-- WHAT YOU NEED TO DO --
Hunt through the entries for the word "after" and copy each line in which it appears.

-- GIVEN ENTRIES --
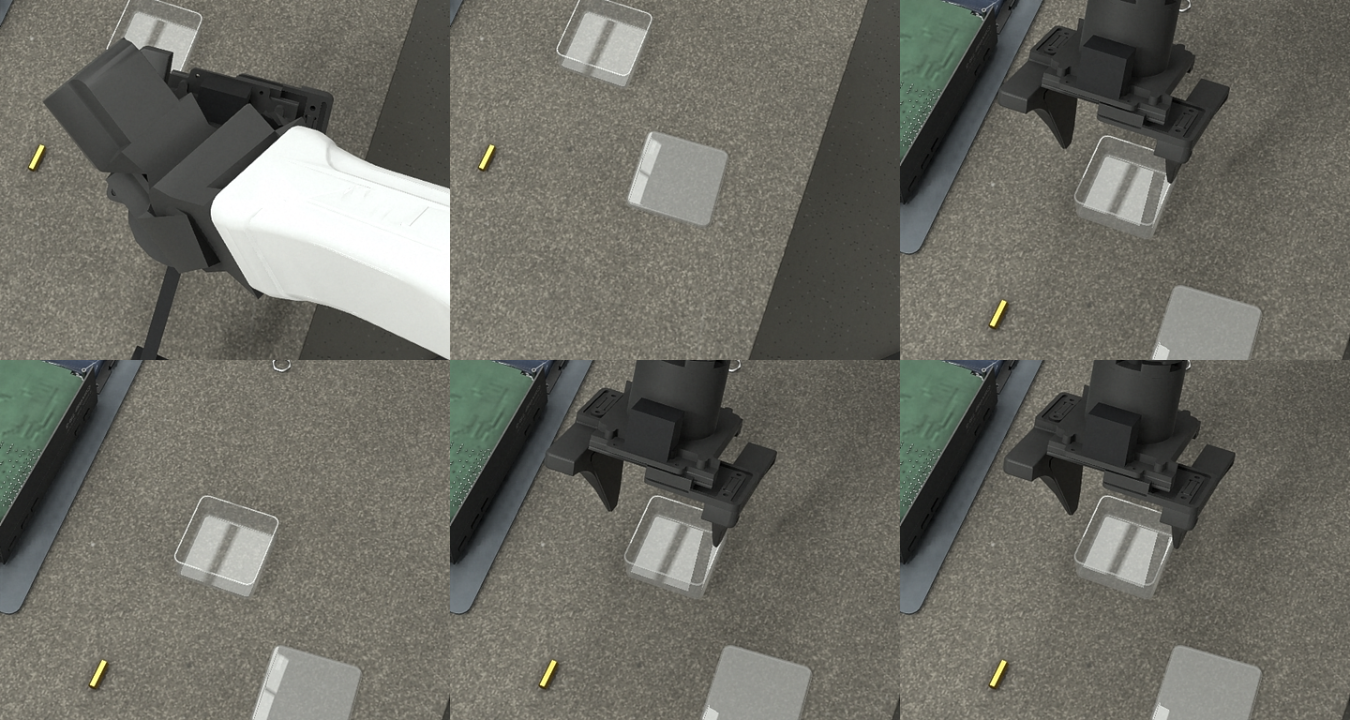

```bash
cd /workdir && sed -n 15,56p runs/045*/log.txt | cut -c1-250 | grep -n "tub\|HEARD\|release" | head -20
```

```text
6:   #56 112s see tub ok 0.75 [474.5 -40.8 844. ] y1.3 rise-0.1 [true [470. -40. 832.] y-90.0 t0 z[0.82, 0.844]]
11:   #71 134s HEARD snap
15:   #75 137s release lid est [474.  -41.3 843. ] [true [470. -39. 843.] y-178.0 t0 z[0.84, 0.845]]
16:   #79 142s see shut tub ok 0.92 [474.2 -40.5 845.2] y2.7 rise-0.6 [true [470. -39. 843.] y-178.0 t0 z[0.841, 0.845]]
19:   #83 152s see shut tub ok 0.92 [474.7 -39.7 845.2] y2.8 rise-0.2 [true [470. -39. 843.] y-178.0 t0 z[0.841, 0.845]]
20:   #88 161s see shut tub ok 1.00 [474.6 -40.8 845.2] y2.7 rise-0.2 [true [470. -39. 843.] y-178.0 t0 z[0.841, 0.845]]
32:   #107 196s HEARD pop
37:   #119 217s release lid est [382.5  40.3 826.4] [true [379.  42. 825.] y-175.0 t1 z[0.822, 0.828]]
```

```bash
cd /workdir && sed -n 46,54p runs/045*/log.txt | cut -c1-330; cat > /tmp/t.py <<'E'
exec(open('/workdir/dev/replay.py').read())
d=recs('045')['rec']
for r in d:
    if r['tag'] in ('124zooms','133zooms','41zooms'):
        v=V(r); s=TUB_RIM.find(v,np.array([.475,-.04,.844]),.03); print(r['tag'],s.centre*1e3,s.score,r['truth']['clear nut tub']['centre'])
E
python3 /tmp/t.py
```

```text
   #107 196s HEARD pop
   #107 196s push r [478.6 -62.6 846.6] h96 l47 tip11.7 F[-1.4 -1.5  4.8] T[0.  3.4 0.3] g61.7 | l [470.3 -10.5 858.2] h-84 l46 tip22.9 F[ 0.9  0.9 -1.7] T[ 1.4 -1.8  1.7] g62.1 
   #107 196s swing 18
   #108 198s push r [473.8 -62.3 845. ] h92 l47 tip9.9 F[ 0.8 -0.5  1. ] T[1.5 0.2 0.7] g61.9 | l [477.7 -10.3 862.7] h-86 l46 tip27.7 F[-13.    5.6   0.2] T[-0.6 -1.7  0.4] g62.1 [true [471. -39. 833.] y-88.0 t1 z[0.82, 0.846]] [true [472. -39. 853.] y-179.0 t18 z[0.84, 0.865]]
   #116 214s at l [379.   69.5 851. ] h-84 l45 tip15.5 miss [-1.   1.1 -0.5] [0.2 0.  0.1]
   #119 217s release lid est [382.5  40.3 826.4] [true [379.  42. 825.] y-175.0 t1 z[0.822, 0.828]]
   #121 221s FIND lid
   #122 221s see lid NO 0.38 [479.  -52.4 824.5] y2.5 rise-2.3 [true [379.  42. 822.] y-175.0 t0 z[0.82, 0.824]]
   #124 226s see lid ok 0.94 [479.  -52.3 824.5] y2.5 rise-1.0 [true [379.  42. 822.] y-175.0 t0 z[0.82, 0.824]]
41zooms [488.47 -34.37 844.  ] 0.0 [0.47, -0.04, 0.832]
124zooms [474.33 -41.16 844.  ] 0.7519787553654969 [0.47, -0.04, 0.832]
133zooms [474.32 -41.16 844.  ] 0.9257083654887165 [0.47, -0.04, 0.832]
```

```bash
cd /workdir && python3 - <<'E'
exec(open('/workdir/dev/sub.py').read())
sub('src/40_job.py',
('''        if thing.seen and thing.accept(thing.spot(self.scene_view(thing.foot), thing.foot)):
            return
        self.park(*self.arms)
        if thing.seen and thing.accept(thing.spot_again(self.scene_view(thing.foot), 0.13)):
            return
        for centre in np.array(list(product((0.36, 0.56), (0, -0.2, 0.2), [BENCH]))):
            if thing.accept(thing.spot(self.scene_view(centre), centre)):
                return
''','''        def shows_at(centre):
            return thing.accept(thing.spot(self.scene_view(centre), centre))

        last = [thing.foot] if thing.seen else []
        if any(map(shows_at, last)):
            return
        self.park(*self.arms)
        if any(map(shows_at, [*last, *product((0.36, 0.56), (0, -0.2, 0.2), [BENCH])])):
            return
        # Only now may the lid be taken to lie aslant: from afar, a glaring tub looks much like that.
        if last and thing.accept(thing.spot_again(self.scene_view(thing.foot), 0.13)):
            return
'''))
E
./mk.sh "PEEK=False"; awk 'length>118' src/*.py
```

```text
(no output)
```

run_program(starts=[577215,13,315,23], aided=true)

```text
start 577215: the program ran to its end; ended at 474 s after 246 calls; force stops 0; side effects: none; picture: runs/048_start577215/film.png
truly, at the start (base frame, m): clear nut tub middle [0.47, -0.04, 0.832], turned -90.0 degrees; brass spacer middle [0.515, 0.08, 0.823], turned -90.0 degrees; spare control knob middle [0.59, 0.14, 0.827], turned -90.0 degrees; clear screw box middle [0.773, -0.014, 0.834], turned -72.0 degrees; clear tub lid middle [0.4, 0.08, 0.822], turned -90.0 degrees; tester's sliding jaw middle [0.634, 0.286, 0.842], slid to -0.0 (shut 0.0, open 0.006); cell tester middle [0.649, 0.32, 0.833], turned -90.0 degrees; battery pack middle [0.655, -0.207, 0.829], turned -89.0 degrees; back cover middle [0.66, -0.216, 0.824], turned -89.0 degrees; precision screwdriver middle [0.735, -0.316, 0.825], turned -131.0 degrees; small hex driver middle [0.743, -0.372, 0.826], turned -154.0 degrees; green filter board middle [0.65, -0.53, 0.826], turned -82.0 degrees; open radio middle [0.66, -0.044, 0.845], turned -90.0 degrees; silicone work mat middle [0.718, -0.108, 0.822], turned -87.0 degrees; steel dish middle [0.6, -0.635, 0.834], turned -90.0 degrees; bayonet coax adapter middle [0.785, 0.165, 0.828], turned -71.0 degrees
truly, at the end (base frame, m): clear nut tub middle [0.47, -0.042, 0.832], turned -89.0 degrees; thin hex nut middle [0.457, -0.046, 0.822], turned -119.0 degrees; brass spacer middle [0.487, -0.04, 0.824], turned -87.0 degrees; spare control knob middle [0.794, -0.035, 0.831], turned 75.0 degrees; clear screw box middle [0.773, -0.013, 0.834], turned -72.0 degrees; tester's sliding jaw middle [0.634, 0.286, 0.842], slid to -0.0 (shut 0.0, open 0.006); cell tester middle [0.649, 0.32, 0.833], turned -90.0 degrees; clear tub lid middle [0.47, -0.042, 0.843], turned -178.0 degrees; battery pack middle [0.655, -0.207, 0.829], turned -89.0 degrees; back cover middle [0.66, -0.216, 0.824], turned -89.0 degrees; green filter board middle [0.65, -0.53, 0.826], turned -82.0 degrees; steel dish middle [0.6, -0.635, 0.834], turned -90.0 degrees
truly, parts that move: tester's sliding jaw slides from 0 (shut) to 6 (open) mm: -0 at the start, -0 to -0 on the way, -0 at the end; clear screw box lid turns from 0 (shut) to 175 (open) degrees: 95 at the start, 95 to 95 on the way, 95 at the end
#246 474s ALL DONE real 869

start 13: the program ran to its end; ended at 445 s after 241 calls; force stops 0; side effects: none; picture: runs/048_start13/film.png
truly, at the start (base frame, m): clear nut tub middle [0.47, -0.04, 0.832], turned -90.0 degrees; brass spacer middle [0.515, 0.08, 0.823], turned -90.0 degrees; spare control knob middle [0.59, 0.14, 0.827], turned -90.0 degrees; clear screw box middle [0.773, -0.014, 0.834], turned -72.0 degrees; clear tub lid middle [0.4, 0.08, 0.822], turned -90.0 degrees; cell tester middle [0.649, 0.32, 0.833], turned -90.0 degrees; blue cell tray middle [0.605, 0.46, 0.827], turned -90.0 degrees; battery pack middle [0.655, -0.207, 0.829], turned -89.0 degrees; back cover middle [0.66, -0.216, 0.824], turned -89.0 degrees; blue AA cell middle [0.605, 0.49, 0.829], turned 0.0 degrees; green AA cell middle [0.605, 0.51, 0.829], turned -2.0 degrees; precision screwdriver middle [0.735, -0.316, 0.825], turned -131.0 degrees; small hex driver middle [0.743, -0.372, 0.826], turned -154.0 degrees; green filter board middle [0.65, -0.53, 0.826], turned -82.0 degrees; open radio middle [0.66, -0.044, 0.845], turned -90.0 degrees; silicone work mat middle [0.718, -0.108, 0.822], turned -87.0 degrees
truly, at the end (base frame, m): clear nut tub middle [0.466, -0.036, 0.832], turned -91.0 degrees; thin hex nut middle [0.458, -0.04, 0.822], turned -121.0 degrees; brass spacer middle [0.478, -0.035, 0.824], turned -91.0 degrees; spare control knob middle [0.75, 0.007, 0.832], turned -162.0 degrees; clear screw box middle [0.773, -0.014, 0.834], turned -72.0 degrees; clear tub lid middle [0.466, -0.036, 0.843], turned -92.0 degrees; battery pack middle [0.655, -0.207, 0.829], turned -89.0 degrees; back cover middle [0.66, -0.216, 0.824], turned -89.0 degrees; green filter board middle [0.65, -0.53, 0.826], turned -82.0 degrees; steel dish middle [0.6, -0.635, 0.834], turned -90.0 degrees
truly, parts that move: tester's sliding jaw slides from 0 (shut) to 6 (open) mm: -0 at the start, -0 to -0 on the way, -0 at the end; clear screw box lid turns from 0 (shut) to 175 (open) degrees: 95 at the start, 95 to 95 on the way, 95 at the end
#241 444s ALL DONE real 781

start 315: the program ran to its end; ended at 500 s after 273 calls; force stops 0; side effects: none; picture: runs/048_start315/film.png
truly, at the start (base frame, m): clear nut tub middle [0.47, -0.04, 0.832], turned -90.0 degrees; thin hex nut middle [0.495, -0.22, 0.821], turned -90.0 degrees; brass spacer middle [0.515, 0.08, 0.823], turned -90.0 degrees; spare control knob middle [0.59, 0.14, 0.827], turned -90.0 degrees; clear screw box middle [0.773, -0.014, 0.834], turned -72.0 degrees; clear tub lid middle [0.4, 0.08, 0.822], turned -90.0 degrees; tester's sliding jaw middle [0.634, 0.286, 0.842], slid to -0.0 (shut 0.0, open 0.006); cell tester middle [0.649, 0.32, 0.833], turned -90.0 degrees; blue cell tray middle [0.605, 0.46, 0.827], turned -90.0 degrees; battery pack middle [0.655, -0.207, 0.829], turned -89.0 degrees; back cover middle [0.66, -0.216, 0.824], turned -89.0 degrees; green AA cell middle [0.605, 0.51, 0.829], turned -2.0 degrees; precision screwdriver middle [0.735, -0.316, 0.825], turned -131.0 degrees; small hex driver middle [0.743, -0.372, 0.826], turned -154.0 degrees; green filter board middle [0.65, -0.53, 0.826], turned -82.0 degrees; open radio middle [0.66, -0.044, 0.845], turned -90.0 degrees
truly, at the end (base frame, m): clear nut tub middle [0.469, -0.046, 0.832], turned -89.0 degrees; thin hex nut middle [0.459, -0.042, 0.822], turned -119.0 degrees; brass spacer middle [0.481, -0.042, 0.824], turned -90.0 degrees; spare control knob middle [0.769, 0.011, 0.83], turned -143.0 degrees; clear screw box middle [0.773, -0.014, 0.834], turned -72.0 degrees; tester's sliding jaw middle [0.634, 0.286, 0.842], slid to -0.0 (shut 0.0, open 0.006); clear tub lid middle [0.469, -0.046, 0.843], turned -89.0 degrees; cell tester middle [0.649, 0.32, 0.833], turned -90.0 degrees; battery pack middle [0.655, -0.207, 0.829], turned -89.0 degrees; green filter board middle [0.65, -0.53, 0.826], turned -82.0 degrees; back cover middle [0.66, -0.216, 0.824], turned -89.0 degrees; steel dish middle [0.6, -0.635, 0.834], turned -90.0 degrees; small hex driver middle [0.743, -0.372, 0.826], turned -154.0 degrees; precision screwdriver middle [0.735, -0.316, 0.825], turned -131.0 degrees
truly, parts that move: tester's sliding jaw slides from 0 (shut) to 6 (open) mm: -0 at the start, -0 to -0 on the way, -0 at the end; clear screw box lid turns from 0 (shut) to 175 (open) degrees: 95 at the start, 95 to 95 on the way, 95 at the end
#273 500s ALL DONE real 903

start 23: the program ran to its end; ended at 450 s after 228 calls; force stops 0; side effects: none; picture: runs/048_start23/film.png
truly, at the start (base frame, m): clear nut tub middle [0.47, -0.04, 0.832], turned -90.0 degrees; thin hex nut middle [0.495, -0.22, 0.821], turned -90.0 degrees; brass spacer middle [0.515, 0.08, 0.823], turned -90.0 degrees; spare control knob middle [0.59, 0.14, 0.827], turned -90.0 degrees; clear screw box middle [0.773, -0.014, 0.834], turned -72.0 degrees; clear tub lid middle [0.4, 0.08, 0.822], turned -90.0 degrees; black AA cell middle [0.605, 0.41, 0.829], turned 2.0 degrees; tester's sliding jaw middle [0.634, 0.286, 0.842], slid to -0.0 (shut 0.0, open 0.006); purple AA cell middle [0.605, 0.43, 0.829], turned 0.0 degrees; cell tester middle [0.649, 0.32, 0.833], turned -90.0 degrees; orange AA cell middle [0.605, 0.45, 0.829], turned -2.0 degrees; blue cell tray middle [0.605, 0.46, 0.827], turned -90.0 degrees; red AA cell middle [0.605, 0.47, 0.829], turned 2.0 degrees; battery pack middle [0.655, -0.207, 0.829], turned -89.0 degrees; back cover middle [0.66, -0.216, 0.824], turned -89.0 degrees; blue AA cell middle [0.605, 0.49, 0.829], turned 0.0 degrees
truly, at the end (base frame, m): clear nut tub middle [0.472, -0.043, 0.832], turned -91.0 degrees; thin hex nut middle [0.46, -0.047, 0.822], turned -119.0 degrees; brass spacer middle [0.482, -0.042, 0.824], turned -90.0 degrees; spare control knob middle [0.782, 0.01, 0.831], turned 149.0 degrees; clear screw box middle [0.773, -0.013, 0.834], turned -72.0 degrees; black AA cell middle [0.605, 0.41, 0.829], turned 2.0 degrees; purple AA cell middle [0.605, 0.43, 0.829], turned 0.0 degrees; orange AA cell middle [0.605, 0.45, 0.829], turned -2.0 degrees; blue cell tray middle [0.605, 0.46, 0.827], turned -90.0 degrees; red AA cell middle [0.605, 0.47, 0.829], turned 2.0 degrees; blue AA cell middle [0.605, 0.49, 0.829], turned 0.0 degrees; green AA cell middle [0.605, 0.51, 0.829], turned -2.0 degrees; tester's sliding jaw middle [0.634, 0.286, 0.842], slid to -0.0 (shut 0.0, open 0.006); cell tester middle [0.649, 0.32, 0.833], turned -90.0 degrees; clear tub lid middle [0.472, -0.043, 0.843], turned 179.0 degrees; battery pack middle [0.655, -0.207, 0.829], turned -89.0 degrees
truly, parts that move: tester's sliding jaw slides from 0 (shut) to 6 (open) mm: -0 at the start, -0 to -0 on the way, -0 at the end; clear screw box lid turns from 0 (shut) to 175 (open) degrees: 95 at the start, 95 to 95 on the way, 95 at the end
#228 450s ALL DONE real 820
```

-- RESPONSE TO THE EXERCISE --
start 577215: the program ran to its end; ended at 474 s after 246 calls; force stops 0; side effects: none; picture: runs/048_start577215/film.png
start 13: the program ran to its end; ended at 445 s after 241 calls; force stops 0; side effects: none; picture: runs/048_start13/film.png
start 315: the program ran to its end; ended at 500 s after 273 calls; force stops 0; side effects: none; picture: runs/048_start315/film.png
start 23: the program ran to its end; ended at 450 s after 228 calls; force stops 0; side effects: none; picture: runs/048_start23/film.png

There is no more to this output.